Евгений Войскунский: Да, спасибо за интересный вопрос. «Очень далекий Тартесс» мы начинали писать в 60-е годы, которые для меня были очень интересными. Это было лихое время, когда, с одной стороны, это было после ХХ съезда, и в стране начинались какие-то ростки либерализма, скажем так, но с другой стороны, расстрел в Новочеркасске, венгерские события и все такое. Это было очень сложное время. И когда мы написали этот самый «Тартесс», это общество, руководимое неизменяемым установлением, мы, конечно, имели в виду идеологическую страну, идеологическое общество, собственно говоря, оно уже существовало многие десятилетия в Советском Союзе. Разумеется, мы не ставили себе никаких ни подрывных целей, ни каких-то, так сказать, пророческих, но к тому времени уже был «Один день Ивана Денисовича», же был роман Дудинцева, многочисленные примеры того, что можно было как-то касаться очень сложных вопросов.
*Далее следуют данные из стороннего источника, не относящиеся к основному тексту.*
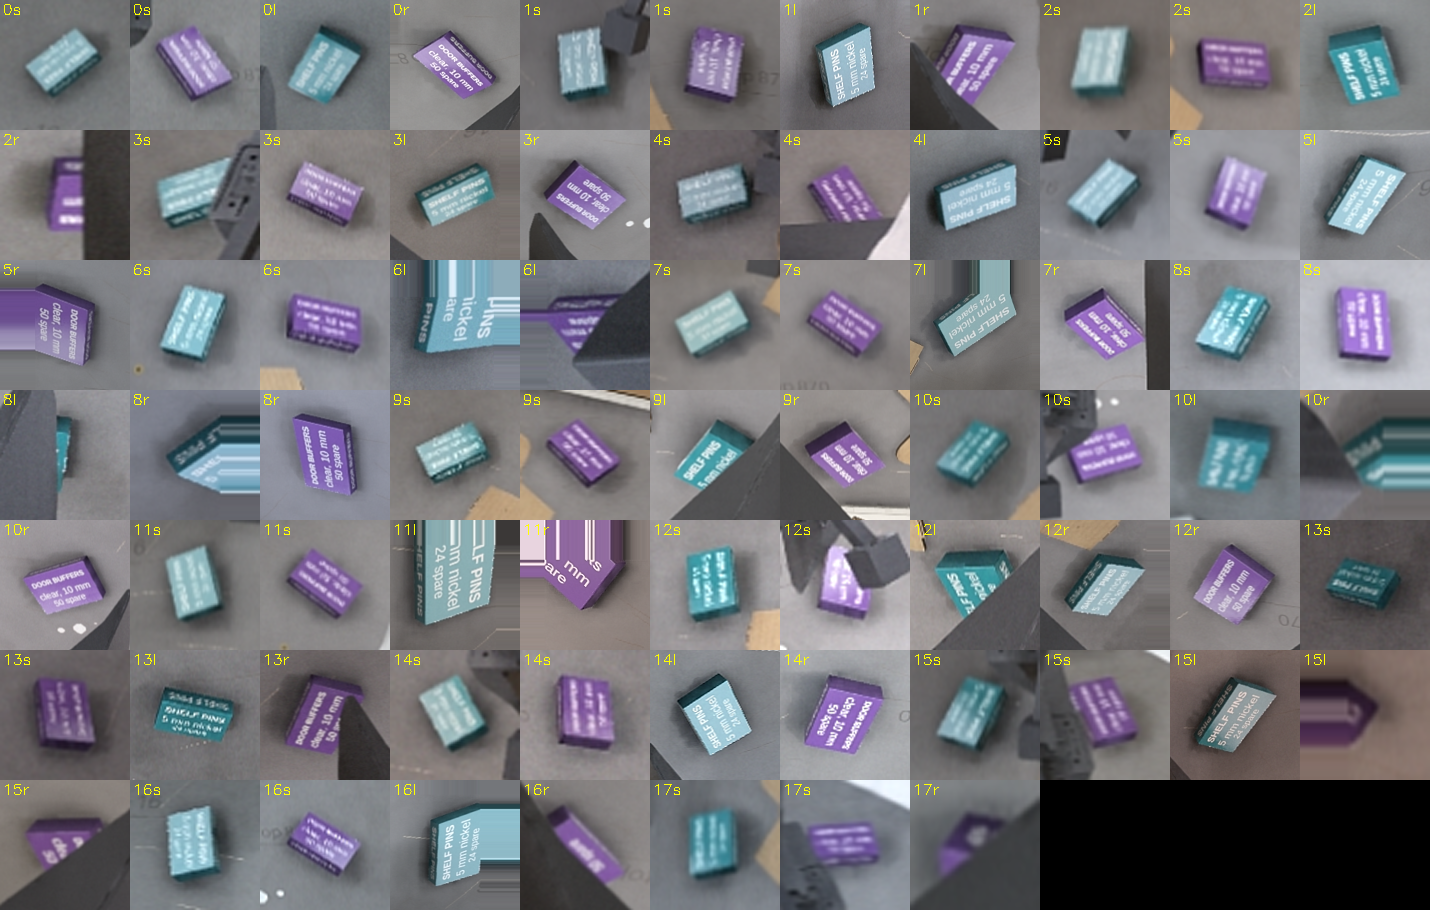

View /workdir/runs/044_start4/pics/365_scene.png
К этому я добавлю, что «Тартесс» проходил в «Молодой гвардии» довольно сложно, именно благодаря этому «неизменяемому становлению».
Что касается фантастики 60-х, то я вспоминаю об этом времени не то что с восторгом или с восхищением, но с ностальгическим чувством. Это было прекрасное время, прекрасные годы. Это началось в 1957 году, когда вышла «Туманность Андромеды» Ивана Антоновича Ефремова, человека, которого я глубоко уважаю. Кстати, недавно мне присудили премию его имени. Иван Антонович Ефремов был потрясающий человек. Он не был крупным художников, но он был мыслителем. И «Туманность Андромеды» была для моего поколения, для нашего поколения фантастов ракетой, взвившейся и возвестившей начало новой советской фантастики. Можно сказать, что мы все вышли из ефремовского звездолета «Тантра».
Владимир Бабурин: Я бы хотел продолжить тогда литературную тему, раз уж она началась, но уйти от фантастики и обратиться к роману «Румянцевский сквер». Скажите мне, пожалуйста, у меня возникло ощущение, что вы пишете главную книгу своей жизни, - это первое ощущение. И второе ощущение, что вы достаточно торопились ее написать, поэтому многие сюжетные линии и многие характеры лишь обозначены, при этом давая возможность мне, как читателю, что-то додумывать за героев про то, что не дописано, но ясно достаточно. Мне это отчасти Борхеса напомнило, который обозначает сюжетные линии, но не продолжает их.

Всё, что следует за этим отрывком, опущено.